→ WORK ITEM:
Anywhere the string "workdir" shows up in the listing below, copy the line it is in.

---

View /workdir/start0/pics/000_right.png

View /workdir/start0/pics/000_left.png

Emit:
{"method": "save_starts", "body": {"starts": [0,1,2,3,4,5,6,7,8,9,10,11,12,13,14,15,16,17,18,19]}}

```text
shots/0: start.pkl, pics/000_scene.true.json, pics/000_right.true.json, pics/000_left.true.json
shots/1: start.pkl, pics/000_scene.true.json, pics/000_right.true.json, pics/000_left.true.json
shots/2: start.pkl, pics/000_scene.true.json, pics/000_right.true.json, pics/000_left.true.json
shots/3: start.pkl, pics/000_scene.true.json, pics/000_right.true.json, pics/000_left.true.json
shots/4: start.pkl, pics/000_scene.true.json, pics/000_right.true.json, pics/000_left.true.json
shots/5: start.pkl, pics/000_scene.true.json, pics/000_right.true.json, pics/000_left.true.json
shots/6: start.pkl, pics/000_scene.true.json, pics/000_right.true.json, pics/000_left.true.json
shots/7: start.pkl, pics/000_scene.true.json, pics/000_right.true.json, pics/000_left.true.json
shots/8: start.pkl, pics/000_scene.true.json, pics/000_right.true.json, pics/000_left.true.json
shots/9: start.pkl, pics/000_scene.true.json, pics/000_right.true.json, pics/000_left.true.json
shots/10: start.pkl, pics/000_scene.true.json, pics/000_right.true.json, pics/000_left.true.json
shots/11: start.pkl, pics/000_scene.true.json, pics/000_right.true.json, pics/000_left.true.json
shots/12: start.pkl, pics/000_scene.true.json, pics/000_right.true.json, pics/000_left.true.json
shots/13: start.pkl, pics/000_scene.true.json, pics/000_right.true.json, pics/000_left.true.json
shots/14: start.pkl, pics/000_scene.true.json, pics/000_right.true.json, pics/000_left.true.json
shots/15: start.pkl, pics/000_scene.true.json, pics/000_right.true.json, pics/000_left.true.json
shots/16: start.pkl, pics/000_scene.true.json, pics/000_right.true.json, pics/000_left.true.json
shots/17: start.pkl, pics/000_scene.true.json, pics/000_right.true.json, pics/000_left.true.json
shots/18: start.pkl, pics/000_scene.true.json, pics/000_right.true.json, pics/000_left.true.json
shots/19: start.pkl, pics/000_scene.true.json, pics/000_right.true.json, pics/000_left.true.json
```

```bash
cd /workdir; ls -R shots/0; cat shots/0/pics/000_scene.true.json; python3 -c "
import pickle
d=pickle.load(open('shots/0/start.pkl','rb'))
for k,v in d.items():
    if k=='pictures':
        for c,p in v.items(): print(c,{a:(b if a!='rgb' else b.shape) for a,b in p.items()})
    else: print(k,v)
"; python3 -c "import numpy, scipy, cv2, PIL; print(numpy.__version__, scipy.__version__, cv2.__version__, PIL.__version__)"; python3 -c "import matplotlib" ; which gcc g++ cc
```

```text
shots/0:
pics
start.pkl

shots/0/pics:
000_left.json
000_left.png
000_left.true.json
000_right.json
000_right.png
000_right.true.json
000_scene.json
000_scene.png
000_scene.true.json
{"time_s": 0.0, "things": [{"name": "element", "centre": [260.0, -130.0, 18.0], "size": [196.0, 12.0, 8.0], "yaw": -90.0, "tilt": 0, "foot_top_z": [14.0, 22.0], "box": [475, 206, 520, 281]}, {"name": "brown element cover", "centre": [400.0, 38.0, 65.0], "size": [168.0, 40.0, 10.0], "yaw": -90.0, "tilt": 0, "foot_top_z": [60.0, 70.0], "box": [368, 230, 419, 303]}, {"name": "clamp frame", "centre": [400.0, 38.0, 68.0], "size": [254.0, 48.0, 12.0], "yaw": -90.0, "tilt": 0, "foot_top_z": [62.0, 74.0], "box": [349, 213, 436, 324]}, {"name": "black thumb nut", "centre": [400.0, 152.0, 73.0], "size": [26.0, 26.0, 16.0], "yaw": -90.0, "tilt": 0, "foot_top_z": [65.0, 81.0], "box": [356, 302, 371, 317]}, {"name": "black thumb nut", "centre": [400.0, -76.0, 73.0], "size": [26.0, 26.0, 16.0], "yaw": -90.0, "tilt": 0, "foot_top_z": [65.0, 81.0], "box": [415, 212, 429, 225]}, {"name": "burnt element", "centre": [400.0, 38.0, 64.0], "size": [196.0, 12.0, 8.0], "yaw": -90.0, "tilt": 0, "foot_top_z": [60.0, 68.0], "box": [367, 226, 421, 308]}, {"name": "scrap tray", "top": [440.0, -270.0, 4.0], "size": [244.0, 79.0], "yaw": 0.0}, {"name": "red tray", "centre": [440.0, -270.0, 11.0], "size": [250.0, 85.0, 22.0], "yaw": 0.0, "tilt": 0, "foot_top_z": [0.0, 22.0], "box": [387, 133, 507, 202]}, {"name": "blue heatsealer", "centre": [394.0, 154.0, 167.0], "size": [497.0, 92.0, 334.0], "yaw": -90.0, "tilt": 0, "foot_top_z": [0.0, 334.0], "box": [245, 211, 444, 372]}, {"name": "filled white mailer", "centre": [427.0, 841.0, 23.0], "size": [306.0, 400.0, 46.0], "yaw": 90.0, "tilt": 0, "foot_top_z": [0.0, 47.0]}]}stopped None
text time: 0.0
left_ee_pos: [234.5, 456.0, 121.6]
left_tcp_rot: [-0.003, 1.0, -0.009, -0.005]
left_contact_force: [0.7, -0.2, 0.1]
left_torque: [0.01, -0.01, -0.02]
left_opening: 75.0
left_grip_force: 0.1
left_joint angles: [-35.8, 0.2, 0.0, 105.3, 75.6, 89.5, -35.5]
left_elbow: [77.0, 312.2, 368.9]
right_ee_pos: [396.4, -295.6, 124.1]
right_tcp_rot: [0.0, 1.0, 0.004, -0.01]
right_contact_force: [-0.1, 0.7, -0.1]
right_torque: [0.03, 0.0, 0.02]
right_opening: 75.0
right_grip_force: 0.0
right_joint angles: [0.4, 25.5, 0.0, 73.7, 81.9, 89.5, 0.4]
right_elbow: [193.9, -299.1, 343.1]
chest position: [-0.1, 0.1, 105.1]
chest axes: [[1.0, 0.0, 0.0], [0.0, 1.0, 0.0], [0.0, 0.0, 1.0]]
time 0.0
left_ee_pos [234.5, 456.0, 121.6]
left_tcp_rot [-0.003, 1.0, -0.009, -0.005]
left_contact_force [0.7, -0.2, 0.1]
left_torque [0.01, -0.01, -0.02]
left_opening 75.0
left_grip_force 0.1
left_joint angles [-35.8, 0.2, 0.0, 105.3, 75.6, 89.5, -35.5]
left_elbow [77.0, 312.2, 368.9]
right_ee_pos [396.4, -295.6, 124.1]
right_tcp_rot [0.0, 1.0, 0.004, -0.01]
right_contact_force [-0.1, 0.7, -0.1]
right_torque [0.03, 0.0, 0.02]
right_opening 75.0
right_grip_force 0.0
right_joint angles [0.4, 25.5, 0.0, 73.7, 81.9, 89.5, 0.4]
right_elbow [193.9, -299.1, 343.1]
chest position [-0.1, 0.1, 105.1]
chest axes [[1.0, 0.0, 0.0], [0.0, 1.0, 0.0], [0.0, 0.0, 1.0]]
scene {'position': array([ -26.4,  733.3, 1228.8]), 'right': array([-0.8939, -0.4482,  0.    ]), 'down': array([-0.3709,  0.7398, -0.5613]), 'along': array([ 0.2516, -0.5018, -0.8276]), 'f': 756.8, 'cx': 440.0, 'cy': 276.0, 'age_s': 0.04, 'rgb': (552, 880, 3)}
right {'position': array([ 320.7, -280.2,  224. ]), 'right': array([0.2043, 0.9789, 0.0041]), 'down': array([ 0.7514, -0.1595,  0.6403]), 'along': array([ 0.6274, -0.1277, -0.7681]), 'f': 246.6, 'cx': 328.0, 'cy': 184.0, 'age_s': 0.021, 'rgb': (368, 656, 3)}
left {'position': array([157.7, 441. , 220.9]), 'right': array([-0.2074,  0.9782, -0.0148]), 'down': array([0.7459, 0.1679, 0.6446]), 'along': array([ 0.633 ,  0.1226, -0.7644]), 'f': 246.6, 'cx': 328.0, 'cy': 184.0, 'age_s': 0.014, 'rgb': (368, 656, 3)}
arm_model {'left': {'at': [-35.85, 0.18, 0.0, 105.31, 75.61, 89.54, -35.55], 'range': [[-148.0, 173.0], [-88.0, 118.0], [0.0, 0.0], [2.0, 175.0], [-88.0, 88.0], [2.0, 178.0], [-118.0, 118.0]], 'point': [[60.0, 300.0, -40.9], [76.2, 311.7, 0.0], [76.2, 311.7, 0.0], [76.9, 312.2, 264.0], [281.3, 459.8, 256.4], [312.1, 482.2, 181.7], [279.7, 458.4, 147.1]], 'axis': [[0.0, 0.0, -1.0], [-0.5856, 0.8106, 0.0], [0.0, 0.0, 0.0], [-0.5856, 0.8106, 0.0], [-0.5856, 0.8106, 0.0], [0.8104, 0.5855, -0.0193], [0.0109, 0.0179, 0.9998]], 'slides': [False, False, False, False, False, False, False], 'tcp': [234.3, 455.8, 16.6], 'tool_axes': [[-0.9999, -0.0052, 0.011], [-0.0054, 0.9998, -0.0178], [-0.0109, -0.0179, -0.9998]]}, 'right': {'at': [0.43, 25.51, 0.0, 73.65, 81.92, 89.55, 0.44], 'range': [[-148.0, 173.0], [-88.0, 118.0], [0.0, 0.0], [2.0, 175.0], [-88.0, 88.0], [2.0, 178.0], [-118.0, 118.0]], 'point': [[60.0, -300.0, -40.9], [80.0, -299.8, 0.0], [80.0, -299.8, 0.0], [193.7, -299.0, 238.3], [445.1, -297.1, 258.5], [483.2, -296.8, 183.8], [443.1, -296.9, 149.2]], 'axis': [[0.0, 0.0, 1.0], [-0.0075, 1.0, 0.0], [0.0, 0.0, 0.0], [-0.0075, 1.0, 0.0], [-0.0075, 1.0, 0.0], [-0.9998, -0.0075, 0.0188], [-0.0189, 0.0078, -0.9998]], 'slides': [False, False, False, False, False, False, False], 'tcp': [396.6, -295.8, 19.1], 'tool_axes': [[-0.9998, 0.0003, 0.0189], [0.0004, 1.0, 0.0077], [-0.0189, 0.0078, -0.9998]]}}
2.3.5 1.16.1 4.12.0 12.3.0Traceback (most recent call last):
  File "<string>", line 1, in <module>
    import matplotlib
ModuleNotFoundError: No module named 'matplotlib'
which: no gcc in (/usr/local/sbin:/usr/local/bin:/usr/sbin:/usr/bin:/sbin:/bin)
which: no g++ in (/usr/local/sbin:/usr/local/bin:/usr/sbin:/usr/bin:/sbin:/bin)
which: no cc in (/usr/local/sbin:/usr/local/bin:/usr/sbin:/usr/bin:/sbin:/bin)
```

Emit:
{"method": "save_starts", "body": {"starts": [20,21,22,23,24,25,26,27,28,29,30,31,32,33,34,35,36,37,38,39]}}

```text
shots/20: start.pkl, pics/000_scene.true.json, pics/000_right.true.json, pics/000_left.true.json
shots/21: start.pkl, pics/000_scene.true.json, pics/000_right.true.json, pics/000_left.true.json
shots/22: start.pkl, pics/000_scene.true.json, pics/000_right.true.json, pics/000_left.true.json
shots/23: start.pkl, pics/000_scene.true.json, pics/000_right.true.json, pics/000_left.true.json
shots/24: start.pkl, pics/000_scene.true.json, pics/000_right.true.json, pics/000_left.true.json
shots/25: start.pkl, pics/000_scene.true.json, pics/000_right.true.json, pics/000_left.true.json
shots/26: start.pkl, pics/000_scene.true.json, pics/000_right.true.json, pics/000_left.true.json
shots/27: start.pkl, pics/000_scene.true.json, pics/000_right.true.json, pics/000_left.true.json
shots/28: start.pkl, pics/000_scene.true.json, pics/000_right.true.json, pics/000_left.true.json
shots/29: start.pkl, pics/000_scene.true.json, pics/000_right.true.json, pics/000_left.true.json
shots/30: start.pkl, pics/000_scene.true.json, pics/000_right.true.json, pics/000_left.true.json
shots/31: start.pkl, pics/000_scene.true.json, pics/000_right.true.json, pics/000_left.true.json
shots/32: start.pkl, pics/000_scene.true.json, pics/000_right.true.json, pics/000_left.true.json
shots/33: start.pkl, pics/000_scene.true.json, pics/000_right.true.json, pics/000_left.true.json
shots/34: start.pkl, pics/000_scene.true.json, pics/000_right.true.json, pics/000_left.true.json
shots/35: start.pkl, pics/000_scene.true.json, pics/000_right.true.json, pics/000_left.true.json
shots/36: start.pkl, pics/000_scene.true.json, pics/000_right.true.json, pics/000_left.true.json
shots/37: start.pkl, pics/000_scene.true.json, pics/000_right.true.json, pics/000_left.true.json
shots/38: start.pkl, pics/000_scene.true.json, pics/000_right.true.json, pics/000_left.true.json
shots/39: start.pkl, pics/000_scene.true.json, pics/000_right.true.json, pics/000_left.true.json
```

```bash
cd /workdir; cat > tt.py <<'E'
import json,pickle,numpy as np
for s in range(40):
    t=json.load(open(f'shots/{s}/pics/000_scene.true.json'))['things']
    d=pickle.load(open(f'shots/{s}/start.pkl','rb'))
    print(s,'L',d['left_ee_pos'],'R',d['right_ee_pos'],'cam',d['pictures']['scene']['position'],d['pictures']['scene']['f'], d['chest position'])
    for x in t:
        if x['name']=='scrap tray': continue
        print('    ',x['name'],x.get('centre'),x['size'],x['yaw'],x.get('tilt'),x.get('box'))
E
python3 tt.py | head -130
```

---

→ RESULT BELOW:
View /workdir/start0/pics/000_right.png
View /workdir/start0/pics/000_left.png
cd /workdir; ls -R shots/0; cat shots/0/pics/000_scene.true.json; python3 -c "
cd /workdir; cat > tt.py <<'E'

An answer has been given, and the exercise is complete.